Wilson ainda aponta que a mentoria não é indicada para quem leva a literatura como hobby, no caso de escritores. "Por sua natureza personalizada e específica, a mentoria é mais adequada para quem tem objetivos claros, como desenvolver um projeto específico — por exemplo, escrever um livro — e precisa de orientações, ideias ou experiências que apenas aquele profissional pode oferecer".

"Antes de contratar uma mentoria, recomendo pesquisar a fundo sobre o profissional. Verifique suas credenciais, a experiência de outros alunos e, se possível, participe de uma aula aberta para entender a metodologia de ensino", continua o professor de escrita.

"Avalie se essa abordagem é compatível com o seu estilo de aprendizado e suas necessidades. Se você já teve contato com o ensino desse profissional e sentiu melhorias significativas na sua escrita, é um bom sinal de que a mentoria pode ser um investimento válido", conclui Wilson.

Já para quem quer oferecer o serviço de mentoria, a orientação é ter uma "bagagem robusta" de experiência profissional e conhecimento, de acordo com Mateus Lins. "Quando falamos em jovens artistas como mentores, salvo a exceção de grandes prodígios, não enxergo a possibilidade de eles oferecerem uma mentoria sem uma bagagem robusta. Para se qualificar como mentor é necessário vivência, estudo, bagagem profissional e reconhecimento".

Wilson Júnior também aconselha a busca por entender a como repassar conhecimento da melhor maneira possível. "É importante compreender que o domínio de uma técnica ou área artística específica, por si só, não torna alguém automaticamente apto a transmitir esse conhecimento a outras pessoas".

"Uma boa maneira de iniciar é oferecendo oficinas ou formações gratuitas, como um teste. Assim como você experimentou e aprendeu ao se tornar artista, o mesmo deve ser feito no ensino", orienta o editor e escritor. "Testar metodologias, receber feedback e ajustar suas práticas são etapas fundamentais para se desenvolver como educador. Entrar no mercado cobrando valores altos sem nenhuma experiência prévia ou conhecimento sólido sobre o ensino pode ser visto como uma prática pouco ética".

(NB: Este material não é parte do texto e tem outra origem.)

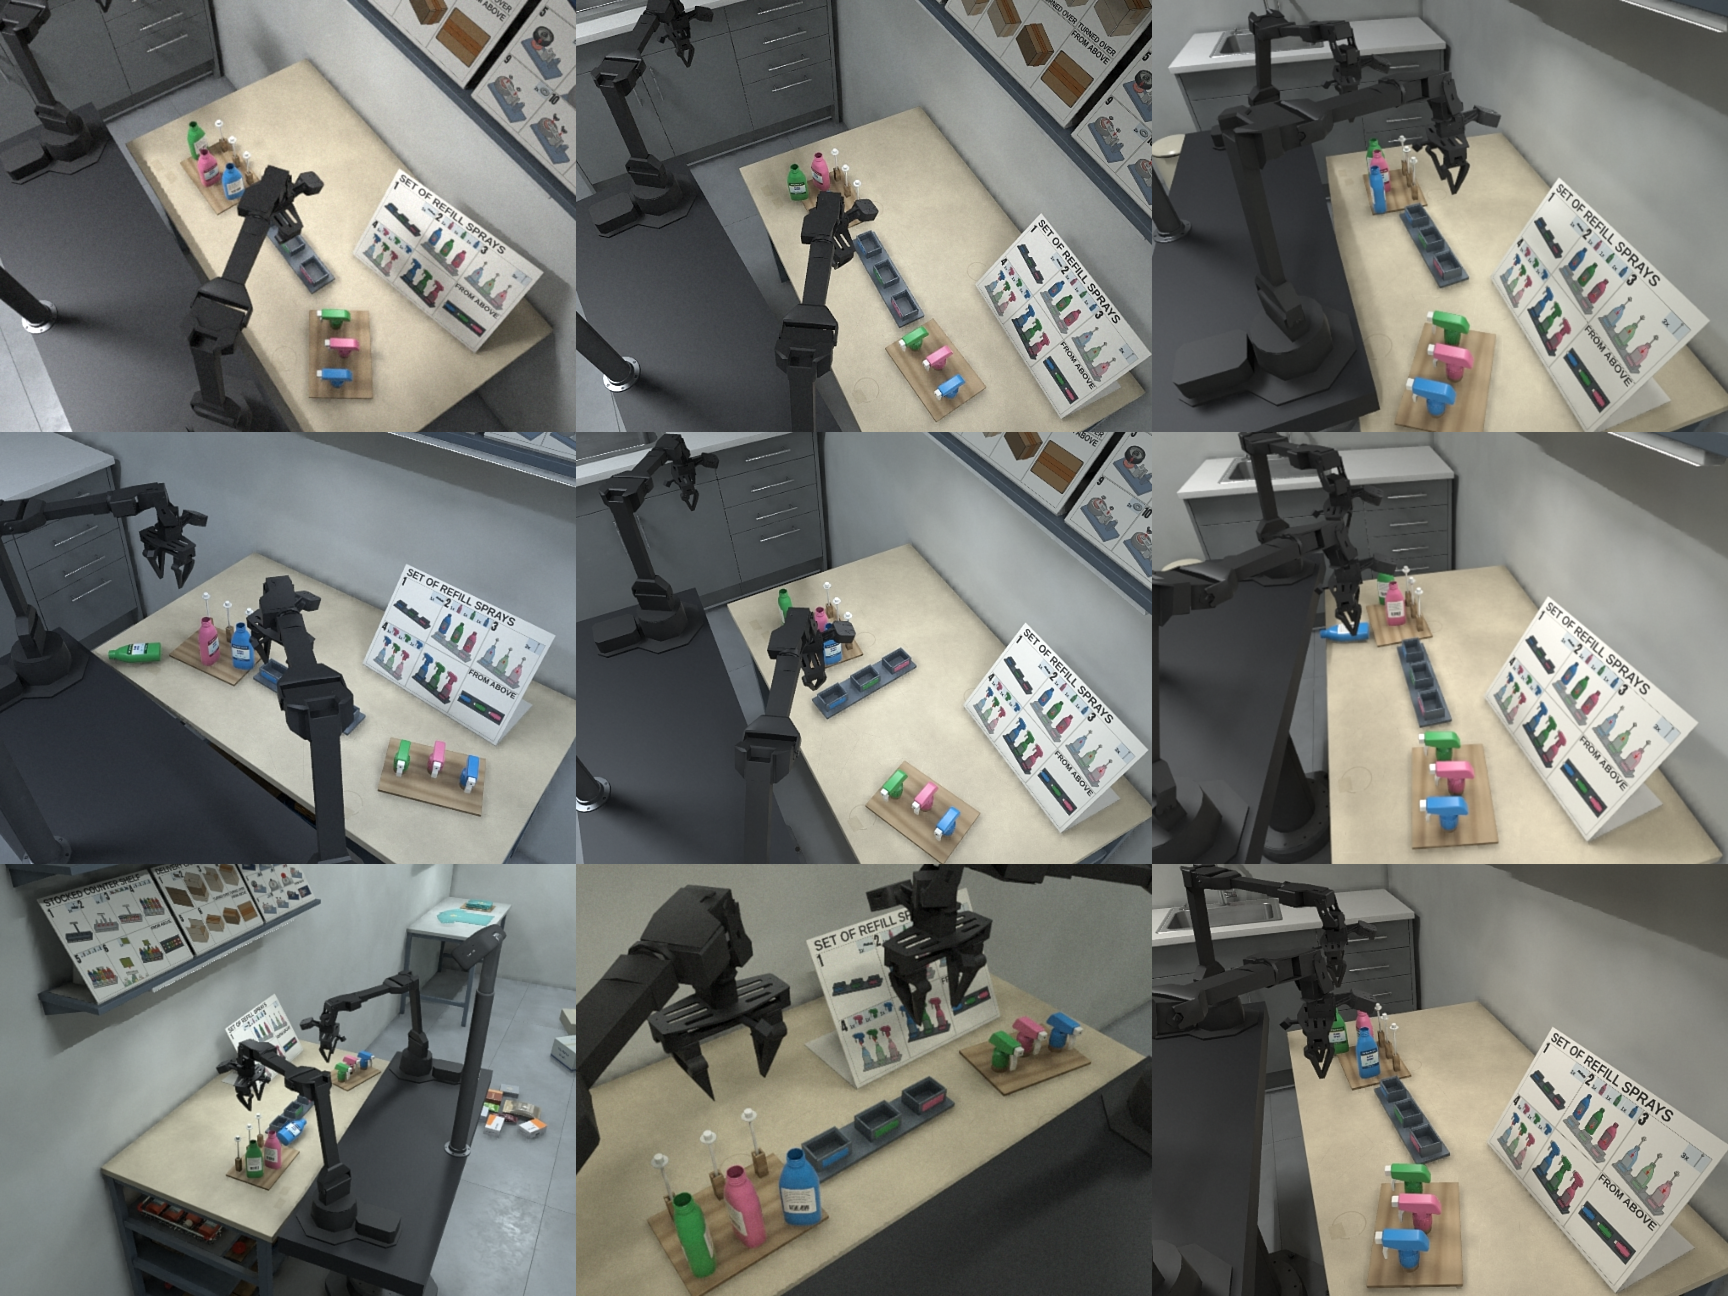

Para o também professor de escrita, as mentorias artísticas tem potencial para desenvolver melhor o cenário brasileiro. "No entanto, ainda enfrentamos o desafio de que cursos de escrita são frequentemente caros e permanecem inacessíveis para muitas pessoas", lamenta Wilson.

"Quando se trata de mentorias individuais, o cenário se torna ainda mais elitizado, sendo um serviço acessível quase exclusivamente à classe média e alta", continua o autor. "Apesar disso, a formação artística, o estudo aprofundado de uma arte, é fundamental para o desenvolvimento de qualquer profissional ou entusiasta da área. Investir na educação artística, seja como aprendiz ou como professor, é essencial para a construção de um ambiente mais inclusivo e diverso no campo das artes", finaliza.